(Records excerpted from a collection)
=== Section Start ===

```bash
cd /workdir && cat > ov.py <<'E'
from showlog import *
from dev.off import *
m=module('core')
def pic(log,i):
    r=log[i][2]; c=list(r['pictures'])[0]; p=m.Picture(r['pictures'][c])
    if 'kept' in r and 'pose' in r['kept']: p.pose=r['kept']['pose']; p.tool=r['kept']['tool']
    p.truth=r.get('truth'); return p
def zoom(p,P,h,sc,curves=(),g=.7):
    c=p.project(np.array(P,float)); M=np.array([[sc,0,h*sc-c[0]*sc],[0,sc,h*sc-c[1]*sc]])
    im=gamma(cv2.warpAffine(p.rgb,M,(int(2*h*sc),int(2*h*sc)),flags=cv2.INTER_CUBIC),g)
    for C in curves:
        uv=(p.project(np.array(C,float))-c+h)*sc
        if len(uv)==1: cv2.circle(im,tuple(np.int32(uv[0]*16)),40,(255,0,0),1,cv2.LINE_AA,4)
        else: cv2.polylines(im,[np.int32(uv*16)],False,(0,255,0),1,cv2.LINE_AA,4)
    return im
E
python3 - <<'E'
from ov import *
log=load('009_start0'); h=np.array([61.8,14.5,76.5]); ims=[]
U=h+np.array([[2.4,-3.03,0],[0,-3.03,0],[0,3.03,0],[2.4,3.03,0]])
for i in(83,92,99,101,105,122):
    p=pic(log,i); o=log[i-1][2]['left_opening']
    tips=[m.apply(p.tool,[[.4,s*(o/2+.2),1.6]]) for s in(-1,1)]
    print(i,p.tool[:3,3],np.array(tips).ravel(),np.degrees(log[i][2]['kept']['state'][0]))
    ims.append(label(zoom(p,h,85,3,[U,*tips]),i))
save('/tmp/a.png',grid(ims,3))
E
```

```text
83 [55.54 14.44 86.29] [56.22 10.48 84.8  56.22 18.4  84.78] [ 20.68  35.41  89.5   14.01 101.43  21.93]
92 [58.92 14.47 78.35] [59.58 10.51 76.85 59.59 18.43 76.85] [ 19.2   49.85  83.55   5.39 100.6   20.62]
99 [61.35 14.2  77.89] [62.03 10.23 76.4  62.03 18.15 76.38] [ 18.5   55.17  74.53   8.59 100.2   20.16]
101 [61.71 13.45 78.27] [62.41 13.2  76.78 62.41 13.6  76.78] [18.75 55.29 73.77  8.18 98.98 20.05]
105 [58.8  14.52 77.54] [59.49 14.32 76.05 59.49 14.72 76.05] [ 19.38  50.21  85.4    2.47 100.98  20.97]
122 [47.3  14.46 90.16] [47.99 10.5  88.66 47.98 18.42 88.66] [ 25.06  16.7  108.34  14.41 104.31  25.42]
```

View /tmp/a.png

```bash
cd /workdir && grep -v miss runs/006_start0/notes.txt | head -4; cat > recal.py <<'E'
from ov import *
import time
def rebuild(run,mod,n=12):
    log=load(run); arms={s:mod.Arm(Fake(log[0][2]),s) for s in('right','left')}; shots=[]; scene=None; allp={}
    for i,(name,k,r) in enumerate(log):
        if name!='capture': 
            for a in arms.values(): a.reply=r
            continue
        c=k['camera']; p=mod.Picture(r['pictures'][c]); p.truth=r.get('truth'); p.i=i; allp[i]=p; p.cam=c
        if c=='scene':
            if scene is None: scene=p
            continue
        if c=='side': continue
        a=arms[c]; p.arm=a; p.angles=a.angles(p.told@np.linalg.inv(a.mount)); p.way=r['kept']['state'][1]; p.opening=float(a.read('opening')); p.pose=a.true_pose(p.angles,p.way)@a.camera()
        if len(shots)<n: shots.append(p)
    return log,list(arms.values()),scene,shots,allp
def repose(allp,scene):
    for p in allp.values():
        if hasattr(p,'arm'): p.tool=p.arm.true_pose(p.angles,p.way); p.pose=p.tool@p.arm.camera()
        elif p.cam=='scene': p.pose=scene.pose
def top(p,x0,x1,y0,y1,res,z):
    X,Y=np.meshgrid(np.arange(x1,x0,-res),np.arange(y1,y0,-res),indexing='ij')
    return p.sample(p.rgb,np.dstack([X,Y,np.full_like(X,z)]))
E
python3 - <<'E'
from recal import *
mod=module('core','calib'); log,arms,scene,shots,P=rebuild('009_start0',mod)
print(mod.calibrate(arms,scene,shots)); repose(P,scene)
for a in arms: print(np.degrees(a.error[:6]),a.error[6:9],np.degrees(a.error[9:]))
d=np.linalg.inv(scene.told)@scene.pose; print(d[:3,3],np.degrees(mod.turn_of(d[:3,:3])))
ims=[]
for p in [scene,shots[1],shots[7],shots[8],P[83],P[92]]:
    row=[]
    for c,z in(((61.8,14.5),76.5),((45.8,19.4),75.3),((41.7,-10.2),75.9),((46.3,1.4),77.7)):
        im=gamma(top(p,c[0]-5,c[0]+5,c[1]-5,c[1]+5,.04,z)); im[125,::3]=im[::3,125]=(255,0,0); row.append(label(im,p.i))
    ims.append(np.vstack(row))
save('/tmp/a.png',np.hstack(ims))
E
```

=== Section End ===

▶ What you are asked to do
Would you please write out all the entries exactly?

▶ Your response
```bash
cd /workdir && cat > ov.py <<'E'
from showlog import *
from dev.off import *
m=module('core')
def pic(log,i):
    r=log[i][2]; c=list(r['pictures'])[0]; p=m.Picture(r['pictures'][c])
    if 'kept' in r and 'pose' in r['kept']: p.pose=r['kept']['pose']; p.tool=r['kept']['tool']
    p.truth=r.get('truth'); return p
def zoom(p,P,h,sc,curves=(),g=.7):
    c=p.project(np.array(P,float)); M=np.array([[sc,0,h*sc-c[0]*sc],[0,sc,h*sc-c[1]*sc]])
    im=gamma(cv2.warpAffine(p.rgb,M,(int(2*h*sc),int(2*h*sc)),flags=cv2.INTER_CUBIC),g)
    for C in curves:
        uv=(p.project(np.array(C,float))-c+h)*sc
        if len(uv)==1: cv2.circle(im,tuple(np.int32(uv[0]*16)),40,(255,0,0),1,cv2.LINE_AA,4)
        else: cv2.polylines(im,[np.int32(uv*16)],False,(0,255,0),1,cv2.LINE_AA,4)
    return im
E
python3 - <<'E'
from ov import *
log=load('009_start0'); h=np.array([61.8,14.5,76.5]); ims=[]
U=h+np.array([[2.4,-3.03,0],[0,-3.03,0],[0,3.03,0],[2.4,3.03,0]])
for i in(83,92,99,101,105,122):
    p=pic(log,i); o=log[i-1][2]['left_opening']
    tips=[m.apply(p.tool,[[.4,s*(o/2+.2),1.6]]) for s in(-1,1)]
    print(i,p.tool[:3,3],np.array(tips).ravel(),np.degrees(log[i][2]['kept']['state'][0]))
    ims.append(label(zoom(p,h,85,3,[U,*tips]),i))
save('/tmp/a.png',grid(ims,3))
E
```

```text
83 [55.54 14.44 86.29] [56.22 10.48 84.8  56.22 18.4  84.78] [ 20.68  35.41  89.5   14.01 101.43  21.93]
92 [58.92 14.47 78.35] [59.58 10.51 76.85 59.59 18.43 76.85] [ 19.2   49.85  83.55   5.39 100.6   20.62]
99 [61.35 14.2  77.89] [62.03 10.23 76.4  62.03 18.15 76.38] [ 18.5   55.17  74.53   8.59 100.2   20.16]
101 [61.71 13.45 78.27] [62.41 13.2  76.78 62.41 13.6  76.78] [18.75 55.29 73.77  8.18 98.98 20.05]
105 [58.8  14.52 77.54] [59.49 14.32 76.05 59.49 14.72 76.05] [ 19.38  50.21  85.4    2.47 100.98  20.97]
122 [47.3  14.46 90.16] [47.99 10.5  88.66 47.98 18.42 88.66] [ 25.06  16.7  108.34  14.41 104.31  25.42]
```

View /tmp/a.png

```bash
cd /workdir && grep -v miss runs/006_start0/notes.txt | head -4; cat > recal.py <<'E'
from ov import *
import time
def rebuild(run,mod,n=12):
    log=load(run); arms={s:mod.Arm(Fake(log[0][2]),s) for s in('right','left')}; shots=[]; scene=None; allp={}
    for i,(name,k,r) in enumerate(log):
        if name!='capture': 
            for a in arms.values(): a.reply=r
            continue
        c=k['camera']; p=mod.Picture(r['pictures'][c]); p.truth=r.get('truth'); p.i=i; allp[i]=p; p.cam=c
        if c=='scene':
            if scene is None: scene=p
            continue
        if c=='side': continue
        a=arms[c]; p.arm=a; p.angles=a.angles(p.told@np.linalg.inv(a.mount)); p.way=r['kept']['state'][1]; p.opening=float(a.read('opening')); p.pose=a.true_pose(p.angles,p.way)@a.camera()
        if len(shots)<n: shots.append(p)
    return log,list(arms.values()),scene,shots,allp
def repose(allp,scene):
    for p in allp.values():
        if hasattr(p,'arm'): p.tool=p.arm.true_pose(p.angles,p.way); p.pose=p.tool@p.arm.camera()
        elif p.cam=='scene': p.pose=scene.pose
def top(p,x0,x1,y0,y1,res,z):
    X,Y=np.meshgrid(np.arange(x1,x0,-res),np.arange(y1,y0,-res),indexing='ij')
    return p.sample(p.rgb,np.dstack([X,Y,np.full_like(X,z)]))
E
python3 - <<'E'
from recal import *
mod=module('core','calib'); log,arms,scene,shots,P=rebuild('009_start0',mod)
print(mod.calibrate(arms,scene,shots)); repose(P,scene)
for a in arms: print(np.degrees(a.error[:6]),a.error[6:9],np.degrees(a.error[9:]))
d=np.linalg.inv(scene.told)@scene.pose; print(d[:3,3],np.degrees(mod.turn_of(d[:3,:3])))
ims=[]
for p in [scene,shots[1],shots[7],shots[8],P[83],P[92]]:
    row=[]
    for c,z in(((61.8,14.5),76.5),((45.8,19.4),75.3),((41.7,-10.2),75.9),((46.3,1.4),77.7)):
        im=gamma(top(p,c[0]-5,c[0]+5,c[1]-5,c[1]+5,.04,z)); im[125,::3]=im[::3,125]=(255,0,0); row.append(label(im,p.i))
    ims.append(np.vstack(row))
save('/tmp/a.png',np.hstack(ims))
E
```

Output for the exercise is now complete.